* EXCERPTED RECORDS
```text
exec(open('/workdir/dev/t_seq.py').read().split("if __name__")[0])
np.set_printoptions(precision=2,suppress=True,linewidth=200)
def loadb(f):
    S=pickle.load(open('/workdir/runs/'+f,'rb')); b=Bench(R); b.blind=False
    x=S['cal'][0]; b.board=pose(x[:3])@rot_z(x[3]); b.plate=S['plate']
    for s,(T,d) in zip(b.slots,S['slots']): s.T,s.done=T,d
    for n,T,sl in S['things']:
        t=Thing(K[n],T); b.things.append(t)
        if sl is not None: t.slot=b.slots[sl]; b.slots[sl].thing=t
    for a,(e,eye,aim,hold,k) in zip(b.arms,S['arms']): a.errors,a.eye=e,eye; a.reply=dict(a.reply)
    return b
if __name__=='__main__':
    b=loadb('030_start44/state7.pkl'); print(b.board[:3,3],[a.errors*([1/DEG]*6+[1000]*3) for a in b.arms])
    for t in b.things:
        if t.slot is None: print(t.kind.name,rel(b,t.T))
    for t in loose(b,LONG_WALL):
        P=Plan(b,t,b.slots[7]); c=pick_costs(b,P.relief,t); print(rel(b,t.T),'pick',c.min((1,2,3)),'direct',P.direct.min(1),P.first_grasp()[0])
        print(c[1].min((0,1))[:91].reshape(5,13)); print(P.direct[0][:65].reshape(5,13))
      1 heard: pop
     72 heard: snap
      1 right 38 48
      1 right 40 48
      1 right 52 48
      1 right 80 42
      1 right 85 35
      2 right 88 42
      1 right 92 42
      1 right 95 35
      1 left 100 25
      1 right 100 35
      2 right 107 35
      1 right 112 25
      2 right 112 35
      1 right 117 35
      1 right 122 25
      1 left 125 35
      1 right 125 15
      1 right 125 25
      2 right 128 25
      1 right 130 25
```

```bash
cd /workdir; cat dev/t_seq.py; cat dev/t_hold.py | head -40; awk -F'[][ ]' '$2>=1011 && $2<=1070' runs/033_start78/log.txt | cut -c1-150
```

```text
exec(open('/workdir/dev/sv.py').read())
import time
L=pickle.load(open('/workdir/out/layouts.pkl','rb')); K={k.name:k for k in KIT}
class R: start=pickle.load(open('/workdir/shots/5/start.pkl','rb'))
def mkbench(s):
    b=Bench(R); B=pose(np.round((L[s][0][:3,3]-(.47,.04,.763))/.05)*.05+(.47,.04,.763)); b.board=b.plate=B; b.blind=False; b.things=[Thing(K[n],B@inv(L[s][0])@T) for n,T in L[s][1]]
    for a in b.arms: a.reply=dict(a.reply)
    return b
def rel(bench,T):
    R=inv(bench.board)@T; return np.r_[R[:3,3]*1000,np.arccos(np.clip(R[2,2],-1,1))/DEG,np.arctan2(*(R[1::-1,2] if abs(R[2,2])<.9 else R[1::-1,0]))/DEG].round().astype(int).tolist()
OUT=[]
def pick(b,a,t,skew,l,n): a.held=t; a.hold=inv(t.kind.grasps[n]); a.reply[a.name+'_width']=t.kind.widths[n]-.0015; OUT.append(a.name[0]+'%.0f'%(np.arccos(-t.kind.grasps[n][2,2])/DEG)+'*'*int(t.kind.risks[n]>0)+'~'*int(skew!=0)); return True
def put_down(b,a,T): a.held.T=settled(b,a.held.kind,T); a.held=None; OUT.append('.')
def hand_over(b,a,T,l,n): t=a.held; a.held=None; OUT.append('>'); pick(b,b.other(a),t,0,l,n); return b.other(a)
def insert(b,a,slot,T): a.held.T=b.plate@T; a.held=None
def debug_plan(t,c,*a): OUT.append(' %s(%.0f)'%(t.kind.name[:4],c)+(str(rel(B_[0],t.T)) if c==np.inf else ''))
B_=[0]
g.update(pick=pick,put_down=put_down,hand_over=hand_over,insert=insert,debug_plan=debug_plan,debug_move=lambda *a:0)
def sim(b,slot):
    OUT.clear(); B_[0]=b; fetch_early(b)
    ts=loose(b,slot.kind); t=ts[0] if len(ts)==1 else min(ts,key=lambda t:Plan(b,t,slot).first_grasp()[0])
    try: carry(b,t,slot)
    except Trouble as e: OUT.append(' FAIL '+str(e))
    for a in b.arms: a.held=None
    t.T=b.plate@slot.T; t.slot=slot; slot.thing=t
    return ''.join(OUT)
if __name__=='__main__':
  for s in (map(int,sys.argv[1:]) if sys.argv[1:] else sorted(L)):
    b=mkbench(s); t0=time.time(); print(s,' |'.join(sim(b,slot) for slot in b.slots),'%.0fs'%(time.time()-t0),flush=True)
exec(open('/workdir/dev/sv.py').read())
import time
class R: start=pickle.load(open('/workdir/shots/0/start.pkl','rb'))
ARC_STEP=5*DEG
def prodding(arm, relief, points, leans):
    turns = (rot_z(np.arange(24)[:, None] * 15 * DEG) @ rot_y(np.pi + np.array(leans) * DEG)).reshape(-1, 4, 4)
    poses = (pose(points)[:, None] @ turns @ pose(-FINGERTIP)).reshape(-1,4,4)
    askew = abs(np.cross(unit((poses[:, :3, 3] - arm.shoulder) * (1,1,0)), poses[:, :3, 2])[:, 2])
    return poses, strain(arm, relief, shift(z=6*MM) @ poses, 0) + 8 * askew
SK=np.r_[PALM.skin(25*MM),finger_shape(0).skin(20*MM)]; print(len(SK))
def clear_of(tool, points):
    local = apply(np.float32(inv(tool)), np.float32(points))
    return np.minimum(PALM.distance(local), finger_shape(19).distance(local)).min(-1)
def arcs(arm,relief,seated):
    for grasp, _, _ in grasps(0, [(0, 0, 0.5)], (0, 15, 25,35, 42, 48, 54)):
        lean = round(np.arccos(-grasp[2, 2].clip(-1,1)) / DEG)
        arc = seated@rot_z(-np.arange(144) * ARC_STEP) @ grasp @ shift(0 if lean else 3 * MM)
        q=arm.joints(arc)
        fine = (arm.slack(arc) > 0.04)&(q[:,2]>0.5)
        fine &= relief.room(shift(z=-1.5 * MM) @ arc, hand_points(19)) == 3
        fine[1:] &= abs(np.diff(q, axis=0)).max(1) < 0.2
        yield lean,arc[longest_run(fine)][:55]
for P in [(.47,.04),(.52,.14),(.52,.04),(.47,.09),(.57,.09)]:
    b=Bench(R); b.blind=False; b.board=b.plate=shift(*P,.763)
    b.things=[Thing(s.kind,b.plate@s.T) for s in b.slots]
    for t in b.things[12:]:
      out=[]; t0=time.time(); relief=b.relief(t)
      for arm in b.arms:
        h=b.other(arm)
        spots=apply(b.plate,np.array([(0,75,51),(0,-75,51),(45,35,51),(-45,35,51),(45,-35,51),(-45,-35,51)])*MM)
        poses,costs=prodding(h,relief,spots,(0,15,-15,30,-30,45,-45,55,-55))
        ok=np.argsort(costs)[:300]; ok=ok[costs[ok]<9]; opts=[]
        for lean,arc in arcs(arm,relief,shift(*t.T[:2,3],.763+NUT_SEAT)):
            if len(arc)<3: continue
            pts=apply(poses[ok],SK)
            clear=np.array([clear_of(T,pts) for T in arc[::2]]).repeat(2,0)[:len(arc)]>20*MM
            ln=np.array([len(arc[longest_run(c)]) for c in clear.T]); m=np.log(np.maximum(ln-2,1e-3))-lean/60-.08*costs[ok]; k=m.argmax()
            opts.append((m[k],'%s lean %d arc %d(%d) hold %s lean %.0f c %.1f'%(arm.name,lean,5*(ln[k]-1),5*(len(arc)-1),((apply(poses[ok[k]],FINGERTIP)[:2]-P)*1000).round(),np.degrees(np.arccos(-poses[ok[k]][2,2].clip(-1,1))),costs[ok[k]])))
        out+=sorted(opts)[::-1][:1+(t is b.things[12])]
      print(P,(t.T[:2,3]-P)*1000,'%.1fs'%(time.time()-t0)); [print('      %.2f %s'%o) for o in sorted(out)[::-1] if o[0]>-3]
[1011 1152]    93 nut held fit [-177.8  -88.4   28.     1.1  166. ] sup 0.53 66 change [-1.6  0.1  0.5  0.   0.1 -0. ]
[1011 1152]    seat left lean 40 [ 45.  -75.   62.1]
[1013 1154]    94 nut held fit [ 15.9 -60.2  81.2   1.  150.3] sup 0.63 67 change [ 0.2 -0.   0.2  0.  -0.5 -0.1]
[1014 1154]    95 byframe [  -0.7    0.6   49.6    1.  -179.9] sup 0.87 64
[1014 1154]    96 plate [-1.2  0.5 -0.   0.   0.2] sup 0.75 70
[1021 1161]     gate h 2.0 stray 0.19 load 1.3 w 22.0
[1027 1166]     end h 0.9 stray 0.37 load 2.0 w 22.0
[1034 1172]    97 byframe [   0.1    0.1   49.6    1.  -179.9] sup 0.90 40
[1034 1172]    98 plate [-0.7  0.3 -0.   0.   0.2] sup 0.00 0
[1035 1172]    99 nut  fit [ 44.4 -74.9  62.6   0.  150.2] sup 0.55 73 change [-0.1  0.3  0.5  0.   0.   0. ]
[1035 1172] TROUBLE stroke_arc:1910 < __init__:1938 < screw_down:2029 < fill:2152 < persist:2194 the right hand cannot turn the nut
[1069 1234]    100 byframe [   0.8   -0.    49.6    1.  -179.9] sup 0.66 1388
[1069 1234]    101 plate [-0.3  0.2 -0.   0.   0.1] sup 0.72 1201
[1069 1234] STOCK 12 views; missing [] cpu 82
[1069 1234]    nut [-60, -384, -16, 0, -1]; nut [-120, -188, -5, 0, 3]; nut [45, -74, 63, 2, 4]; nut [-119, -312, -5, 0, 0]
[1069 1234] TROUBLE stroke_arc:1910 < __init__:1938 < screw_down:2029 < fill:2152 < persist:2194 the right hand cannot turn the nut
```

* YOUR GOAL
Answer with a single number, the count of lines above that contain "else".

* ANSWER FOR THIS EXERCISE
5